Contacyphon Gozis, 1886

This is a common and often abundant species throughout Europe, extending east from Spain into Asia Minor and western Russia and north to the UK and far above the Arctic Circle in Fennoscandia; it is common throughout the UK and Ireland and occurs on all the islands north to Orkney. For many years it has been quoted as widespread in the Nearctic region but these records are now thought to be based on another species. Adults occur over a long season from April until September or October, they peak in abundance during March and again, in much larger numbers, during August, and are generally associated with wetlands and wetland margins; they can be very common in densely vegetated eutrophic still water habitats and are often abundant around peaty moorland ponds but more generally they are likely to be common in any densely vegetated marginal situation as well as in permanently damp situations e.g. among sedges on floodplains that dry out in the summer. They are diurnal and live mostly among foliage but during warm weather they occur on flowers, in the spring sometimes on hawthorn blossom, and often in large numbers where they may be observed feed on pollen, mating begins in the spring and continues into the summer. Little is known of the biology but larvae are aquatic and, typical of the family, microphagous, feeding on diatoms and algae which they filter from the water, and pupation occurs in marginal situations out of the water, new-generation adults occur from August and adults have been recorded among litter etc through the winter although it is not known whether the species overwinters entirely in this stage as other members of the genus are known to overwinter as larvae. Adults are easily sampled by sweeping vegetation but care must be taken when recording as they often occur along with numbers of other members of the genus.

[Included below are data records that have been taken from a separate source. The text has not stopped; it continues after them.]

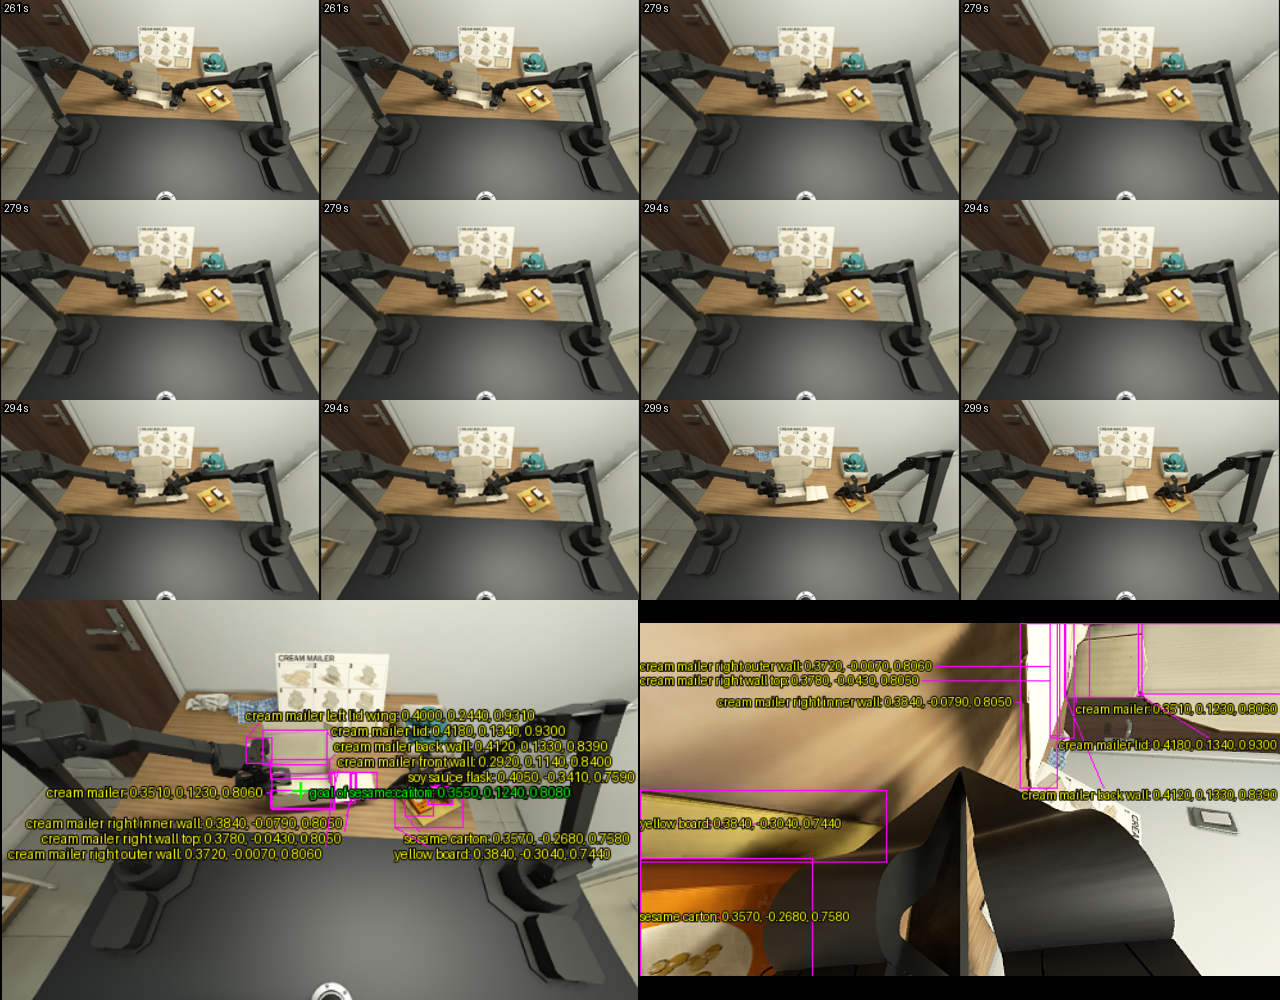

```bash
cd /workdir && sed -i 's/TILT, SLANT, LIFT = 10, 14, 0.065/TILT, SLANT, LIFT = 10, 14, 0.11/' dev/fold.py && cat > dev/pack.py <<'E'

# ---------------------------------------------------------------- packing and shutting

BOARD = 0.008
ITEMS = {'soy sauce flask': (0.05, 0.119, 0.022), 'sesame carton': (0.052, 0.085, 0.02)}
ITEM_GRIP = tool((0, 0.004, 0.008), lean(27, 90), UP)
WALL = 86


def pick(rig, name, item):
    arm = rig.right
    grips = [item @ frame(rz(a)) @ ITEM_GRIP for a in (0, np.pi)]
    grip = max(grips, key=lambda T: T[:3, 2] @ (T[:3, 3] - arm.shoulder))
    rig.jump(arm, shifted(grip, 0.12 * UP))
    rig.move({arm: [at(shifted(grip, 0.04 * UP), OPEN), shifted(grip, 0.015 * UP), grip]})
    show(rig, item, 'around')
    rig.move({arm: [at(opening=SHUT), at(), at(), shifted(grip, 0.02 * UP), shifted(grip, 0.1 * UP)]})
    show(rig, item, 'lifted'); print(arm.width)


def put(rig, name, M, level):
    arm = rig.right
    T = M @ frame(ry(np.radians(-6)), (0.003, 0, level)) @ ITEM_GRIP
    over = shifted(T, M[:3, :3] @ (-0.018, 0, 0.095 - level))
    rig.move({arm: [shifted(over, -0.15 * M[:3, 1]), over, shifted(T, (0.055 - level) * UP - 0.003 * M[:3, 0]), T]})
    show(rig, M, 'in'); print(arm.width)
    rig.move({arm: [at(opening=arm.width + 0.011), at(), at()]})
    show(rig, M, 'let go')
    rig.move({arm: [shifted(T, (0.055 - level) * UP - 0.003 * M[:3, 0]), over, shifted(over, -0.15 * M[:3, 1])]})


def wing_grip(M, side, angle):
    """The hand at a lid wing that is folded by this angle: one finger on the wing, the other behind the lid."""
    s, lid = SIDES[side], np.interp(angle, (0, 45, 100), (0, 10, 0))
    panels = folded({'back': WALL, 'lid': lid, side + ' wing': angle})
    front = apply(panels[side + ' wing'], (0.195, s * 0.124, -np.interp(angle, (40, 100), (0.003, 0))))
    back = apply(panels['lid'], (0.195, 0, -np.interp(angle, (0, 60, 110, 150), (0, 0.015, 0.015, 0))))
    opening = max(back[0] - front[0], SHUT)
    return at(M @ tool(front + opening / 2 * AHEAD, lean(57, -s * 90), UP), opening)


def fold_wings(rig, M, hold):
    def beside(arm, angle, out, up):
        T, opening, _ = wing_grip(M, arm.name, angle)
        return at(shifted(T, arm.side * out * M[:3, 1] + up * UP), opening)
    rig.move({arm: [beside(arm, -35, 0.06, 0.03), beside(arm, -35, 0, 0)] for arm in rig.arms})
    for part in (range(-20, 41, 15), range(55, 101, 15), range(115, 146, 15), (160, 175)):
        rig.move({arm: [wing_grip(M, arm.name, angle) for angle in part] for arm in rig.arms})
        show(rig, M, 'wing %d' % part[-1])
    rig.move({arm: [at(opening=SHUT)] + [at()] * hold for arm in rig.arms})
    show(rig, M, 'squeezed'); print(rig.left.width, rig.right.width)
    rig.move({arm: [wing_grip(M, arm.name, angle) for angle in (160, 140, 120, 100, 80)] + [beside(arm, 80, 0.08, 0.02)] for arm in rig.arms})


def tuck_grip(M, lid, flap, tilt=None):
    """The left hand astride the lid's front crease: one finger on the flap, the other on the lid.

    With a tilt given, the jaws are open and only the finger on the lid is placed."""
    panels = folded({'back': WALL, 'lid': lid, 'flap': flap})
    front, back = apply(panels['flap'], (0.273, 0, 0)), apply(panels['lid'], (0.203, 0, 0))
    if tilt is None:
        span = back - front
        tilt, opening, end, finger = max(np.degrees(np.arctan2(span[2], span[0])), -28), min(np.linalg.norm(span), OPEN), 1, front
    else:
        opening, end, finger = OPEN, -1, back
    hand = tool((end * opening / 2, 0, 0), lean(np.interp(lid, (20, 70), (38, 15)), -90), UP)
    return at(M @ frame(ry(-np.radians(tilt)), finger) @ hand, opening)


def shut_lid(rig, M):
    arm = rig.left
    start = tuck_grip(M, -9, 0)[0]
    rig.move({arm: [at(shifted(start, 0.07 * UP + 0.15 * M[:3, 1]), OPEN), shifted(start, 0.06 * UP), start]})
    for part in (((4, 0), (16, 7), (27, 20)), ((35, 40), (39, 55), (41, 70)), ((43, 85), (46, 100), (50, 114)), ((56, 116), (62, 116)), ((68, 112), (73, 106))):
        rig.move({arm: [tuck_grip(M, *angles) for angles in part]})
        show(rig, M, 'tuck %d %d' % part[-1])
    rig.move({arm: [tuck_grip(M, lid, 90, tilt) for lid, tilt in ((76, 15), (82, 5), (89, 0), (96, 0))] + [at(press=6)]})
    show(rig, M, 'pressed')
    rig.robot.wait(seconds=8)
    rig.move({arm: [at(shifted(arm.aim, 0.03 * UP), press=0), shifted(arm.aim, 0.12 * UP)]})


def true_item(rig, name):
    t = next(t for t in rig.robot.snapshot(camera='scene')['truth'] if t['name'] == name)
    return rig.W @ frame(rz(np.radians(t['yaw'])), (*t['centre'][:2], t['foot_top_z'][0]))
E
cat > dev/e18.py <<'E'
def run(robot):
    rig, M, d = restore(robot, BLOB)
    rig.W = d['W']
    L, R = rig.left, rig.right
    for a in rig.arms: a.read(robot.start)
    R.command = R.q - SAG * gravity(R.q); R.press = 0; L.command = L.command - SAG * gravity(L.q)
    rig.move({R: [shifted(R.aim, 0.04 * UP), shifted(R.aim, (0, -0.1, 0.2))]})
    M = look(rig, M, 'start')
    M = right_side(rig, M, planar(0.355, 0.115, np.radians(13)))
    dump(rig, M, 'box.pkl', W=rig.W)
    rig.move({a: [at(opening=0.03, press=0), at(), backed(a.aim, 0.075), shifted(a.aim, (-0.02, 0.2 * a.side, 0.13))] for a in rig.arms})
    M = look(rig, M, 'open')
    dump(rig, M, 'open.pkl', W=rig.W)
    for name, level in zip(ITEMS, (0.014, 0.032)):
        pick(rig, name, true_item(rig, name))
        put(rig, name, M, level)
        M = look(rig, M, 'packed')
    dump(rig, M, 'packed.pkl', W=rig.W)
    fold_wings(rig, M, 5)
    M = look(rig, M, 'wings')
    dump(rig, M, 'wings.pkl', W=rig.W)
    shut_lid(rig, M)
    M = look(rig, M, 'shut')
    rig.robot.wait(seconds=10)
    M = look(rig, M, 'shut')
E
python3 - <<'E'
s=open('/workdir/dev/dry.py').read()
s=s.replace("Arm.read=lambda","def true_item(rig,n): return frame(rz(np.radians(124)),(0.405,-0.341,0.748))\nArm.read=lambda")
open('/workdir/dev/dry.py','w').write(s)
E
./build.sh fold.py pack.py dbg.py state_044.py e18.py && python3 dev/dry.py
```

At 2.0-2.5 mm this is among the smallest of the UK members of the genus and smaller specimens are almost certain to be this species. They are shiny and finely pubescent and variable but often recognizable in the field by the distinctive and rather dark colouration; head dark brown to black with the labrum pale brown, pronotum dark brown with pale lateral margins or, rarely entirely pale brown, elytra variable from entirely pale to dark brown but usually pale brown with the base, suture-the apex is usually pale- and lateral margins darkened, antennae extensively dark but with the second and third segments pale and the basal segment variable but darkened to some extent, legs pale with the femora and sometimes the penultimate tarsal segment dark. Ventral surface very dark brown to black, except for the elytral epipleura, and very finely punctured and pubescent. Head produced in front of large convex eyes, smoothly convex and finely punctured and with fine and rather long pale pubescence, antennae inserted laterally in front of the eyes; 11-segmented with the basal segment large and roundly expanded internally, the third segment clearly shorter than the third and the remaining segments elongate and clearly wider than the third. Pronotum very transverse, broadest across slightly obtuse posterior angles and narrowed to a weakly sinuate apical margin, basal margin strongly curved backwards and slightly sinuate inside the angles, surface finely punctures, about as strongly but usually a little less densely than the head, pubescence semi-recumbent, fine and directed backwards. Scutellum large triangular and punctured and pubescent as the pronotum. Elytra elongate, with rounded shoulders and curved laterally to a continuously curved apical margin, without striae or ridges, rather densely punctured throughout, these stronger than those on the pronotum, and with fine overlapping pubescence. Legs short and slender, tibiae almost parallel-sided and without obvious terminal spurs, tarsomeres short and not obviously lobed; the basal segment of the hind tarsi shorter than the following segments combined.